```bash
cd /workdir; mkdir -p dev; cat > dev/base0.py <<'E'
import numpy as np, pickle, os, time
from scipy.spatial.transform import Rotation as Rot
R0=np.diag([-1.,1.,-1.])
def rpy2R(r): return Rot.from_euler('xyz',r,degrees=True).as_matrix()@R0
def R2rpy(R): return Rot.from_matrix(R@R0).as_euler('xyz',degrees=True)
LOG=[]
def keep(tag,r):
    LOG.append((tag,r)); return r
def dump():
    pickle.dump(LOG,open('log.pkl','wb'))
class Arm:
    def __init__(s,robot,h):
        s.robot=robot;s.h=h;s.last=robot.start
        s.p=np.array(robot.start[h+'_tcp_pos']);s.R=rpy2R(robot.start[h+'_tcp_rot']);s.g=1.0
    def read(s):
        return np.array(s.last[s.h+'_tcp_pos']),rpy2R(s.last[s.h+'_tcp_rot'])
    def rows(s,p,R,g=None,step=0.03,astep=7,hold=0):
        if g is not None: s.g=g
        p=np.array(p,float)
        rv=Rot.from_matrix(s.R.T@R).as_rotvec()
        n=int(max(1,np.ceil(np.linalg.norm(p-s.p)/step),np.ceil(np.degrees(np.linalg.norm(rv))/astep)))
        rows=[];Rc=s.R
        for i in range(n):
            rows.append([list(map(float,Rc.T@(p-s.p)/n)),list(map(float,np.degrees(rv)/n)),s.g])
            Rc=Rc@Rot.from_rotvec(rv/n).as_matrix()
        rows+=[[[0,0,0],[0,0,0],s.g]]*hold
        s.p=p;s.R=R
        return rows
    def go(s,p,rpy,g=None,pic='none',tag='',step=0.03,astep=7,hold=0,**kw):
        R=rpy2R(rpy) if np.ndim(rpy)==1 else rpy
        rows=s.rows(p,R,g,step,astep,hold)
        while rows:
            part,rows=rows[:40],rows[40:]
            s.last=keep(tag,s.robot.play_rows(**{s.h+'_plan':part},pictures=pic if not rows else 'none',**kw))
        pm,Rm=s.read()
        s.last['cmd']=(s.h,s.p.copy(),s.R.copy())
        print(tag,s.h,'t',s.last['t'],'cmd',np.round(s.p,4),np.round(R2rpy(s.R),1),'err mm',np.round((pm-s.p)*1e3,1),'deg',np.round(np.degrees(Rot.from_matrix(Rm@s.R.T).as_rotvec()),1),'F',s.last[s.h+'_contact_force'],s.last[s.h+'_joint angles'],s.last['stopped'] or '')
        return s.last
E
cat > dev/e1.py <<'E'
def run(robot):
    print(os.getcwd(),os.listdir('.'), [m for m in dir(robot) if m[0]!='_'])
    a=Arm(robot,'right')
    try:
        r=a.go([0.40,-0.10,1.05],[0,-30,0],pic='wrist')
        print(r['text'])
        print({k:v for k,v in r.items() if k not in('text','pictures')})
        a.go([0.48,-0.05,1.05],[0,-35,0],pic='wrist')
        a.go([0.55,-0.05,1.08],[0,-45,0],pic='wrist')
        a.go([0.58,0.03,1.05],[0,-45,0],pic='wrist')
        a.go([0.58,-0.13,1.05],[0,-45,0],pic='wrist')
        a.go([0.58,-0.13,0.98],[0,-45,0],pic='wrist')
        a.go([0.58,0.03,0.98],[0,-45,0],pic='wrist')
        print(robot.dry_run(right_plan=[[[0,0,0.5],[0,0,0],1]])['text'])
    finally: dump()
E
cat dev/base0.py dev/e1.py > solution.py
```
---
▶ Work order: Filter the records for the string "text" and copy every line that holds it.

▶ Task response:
        print(r['text'])
        print({k:v for k,v in r.items() if k not in('text','pictures')})
        print(robot.dry_run(right_plan=[[[0,0,0.5],[0,0,0],1]])['text'])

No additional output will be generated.